Key Features & Capabilities

The defining capability is that it is an Autonomous Mobile Robot that picks and consolidates orders directly in the aisles, eliminating the separate travel and pick steps of traditional systems. This is enabled by being powered by proprietary 3D machine vision and AI trained on over a billion picks, allowing it to handle a vast array of item types. To guarantee reliability, it offers a hybrid Goods-to-Person picking mode for heavy or hard-to-pick items, ensuring 100% pick reliability. A major practical advantage is that it works with standard shelving and totes and requires no fixed infrastructure like grids or conveyors, which enables fast deployment in existing warehouses without major renovation.

Advantages & Benefits

The system enables fully automated e-commerce warehouse operations by handling the most labor-intensive task. It is designed to maximize labor savings through robotic picking while using the G2P hybrid model to ensure no automation gaps. This hybrid approach provides operational flexibility, allowing facilities to automate the majority of picks while handling exceptions efficiently. Its infrastructure-free design makes it an attractive alternative to capital-intensive fixed systems like shuttle systems or cube-based ASRS (e.g., Knapp, Autostore), offering a different path to automation.
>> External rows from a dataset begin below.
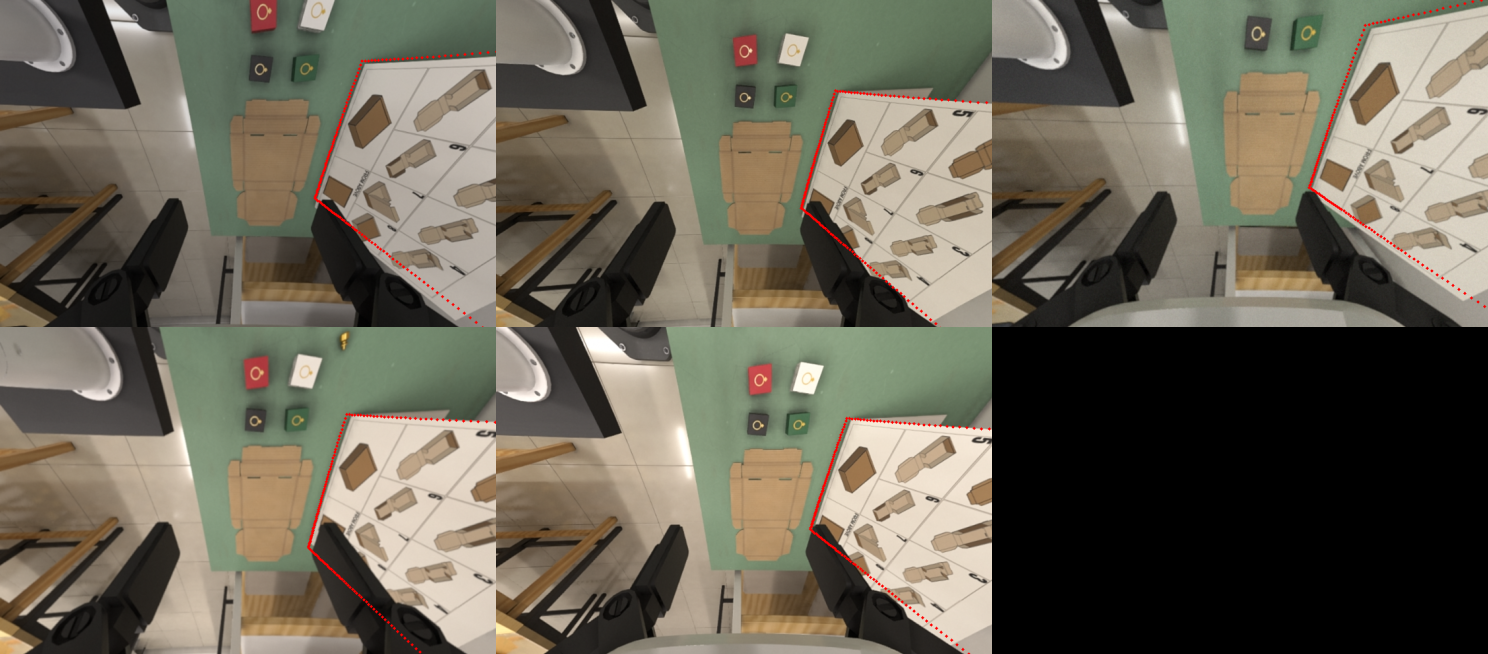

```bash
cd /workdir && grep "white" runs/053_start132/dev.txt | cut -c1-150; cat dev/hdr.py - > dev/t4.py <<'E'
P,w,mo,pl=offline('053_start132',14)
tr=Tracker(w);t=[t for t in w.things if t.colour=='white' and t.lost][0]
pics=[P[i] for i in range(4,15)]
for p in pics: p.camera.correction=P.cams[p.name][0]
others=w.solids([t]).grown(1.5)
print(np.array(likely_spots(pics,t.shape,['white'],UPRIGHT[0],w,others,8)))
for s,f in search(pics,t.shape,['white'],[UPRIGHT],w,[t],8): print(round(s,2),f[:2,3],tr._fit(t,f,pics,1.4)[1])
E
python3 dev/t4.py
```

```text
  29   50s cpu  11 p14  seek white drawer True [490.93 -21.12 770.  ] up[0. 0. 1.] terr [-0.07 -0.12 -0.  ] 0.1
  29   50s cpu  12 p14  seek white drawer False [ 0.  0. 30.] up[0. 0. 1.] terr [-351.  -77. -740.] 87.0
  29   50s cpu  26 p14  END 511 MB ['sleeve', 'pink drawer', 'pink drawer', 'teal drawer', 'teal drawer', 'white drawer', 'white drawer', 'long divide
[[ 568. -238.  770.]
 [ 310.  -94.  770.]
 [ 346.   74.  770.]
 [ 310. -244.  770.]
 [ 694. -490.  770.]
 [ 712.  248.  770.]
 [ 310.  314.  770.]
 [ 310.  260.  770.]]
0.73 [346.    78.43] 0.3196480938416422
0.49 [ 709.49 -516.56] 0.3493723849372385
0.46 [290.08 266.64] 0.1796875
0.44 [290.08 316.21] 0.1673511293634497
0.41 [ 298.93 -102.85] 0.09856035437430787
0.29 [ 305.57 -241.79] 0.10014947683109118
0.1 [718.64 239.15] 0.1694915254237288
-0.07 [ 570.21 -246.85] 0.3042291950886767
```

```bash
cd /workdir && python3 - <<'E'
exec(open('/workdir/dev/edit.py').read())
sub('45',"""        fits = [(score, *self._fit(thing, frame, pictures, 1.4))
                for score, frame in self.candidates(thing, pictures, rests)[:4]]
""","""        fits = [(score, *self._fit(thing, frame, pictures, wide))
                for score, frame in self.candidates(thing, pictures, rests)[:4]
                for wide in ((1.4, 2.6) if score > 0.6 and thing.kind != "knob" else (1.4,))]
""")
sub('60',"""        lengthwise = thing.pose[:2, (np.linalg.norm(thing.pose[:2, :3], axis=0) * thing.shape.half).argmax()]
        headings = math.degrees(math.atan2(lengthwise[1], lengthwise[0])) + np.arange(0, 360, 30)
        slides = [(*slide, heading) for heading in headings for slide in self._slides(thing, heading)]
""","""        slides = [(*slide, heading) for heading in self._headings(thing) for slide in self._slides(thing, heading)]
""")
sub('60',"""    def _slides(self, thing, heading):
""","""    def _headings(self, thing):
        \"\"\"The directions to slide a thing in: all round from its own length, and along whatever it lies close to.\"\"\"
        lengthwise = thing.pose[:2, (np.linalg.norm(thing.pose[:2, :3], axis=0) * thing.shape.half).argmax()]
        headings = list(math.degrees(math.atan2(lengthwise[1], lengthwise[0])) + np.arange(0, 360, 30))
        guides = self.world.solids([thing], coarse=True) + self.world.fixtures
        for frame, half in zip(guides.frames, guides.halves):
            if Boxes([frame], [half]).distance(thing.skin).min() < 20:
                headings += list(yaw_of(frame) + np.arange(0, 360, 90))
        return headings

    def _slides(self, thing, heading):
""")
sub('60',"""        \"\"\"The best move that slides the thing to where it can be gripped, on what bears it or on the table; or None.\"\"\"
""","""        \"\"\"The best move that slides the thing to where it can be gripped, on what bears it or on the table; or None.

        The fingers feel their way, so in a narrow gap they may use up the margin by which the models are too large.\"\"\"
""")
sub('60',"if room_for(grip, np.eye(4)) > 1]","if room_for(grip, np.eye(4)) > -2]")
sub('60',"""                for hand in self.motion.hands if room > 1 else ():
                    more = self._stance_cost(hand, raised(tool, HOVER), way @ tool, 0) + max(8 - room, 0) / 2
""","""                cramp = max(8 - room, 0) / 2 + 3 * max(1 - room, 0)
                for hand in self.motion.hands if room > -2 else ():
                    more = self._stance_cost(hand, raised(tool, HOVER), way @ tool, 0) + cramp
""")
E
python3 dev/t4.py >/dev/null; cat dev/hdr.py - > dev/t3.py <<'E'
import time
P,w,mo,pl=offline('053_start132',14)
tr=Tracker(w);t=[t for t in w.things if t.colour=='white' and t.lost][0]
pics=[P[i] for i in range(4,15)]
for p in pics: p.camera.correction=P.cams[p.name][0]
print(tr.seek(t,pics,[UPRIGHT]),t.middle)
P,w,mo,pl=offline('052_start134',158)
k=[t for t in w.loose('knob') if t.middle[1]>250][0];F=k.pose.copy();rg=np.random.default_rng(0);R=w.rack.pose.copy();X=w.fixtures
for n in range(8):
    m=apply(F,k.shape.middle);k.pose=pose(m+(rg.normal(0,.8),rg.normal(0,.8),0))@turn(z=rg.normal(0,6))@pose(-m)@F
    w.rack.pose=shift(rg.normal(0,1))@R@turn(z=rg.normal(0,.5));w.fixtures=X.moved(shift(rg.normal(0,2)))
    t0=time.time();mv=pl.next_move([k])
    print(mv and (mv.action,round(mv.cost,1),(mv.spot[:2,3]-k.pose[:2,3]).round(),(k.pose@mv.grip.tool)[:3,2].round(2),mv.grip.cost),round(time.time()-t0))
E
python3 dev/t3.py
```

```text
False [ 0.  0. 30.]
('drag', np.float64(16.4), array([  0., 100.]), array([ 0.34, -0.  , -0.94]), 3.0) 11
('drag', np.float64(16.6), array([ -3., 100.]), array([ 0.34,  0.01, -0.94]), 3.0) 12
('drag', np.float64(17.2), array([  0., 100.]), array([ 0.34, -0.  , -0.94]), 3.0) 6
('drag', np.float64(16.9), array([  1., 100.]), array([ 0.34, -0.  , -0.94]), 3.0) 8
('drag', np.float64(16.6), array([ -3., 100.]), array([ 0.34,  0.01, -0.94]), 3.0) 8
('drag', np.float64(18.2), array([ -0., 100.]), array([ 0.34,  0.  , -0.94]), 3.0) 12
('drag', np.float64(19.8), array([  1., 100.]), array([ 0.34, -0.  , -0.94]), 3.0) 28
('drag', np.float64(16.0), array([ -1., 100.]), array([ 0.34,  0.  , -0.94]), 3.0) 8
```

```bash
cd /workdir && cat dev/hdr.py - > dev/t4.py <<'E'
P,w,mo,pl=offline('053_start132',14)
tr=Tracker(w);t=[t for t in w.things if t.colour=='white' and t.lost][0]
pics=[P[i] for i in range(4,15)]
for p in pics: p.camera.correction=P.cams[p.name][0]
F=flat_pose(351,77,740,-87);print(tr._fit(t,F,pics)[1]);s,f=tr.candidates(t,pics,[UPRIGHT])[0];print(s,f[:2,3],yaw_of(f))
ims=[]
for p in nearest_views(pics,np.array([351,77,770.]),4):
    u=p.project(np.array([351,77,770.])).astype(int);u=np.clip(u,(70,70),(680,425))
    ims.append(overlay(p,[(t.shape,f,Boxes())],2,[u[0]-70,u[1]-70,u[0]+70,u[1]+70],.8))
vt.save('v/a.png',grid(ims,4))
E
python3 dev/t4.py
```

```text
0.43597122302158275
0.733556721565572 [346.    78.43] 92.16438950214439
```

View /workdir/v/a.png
Implementation Considerations

A key consideration is that for maximum labor savings, not every SKU needs to be robotically pickable from day one, as the G2P stations provide a reliable fallback. The system's performance and AI accuracy are not static; they rely on continuous machine learning from operational data to improve over time, implying a benefit from sustained use.

Use Cases & Applications

Ideal For

This solution is ideal for e-commerce and omnichannel fulfillment centers with high volumes of small-item, multi-SKU orders, especially those looking to automate without disruptive, fixed infrastructure installation.

Conclusion

The Brightpick Autopicker offers a compelling and innovative approach to warehouse automation, particularly for the demanding e-commerce piece-picking segment. By combining the flexibility of autonomous mobility with sophisticated AI-driven picking, it addresses both the efficiency and scalability challenges of modern fulfillment. Its ability to integrate into existing warehouse environments and its hybrid robotic/manual picking model lowers the barrier to entry for automation while promising significant labor savings and productivity gains. For operations seeking a flexible, scalable, and intelligent alternative to fixed automation systems, the Brightpick Autopicker represents a forward-thinking solution that leverages the latest advancements in robotics and artificial intelligence.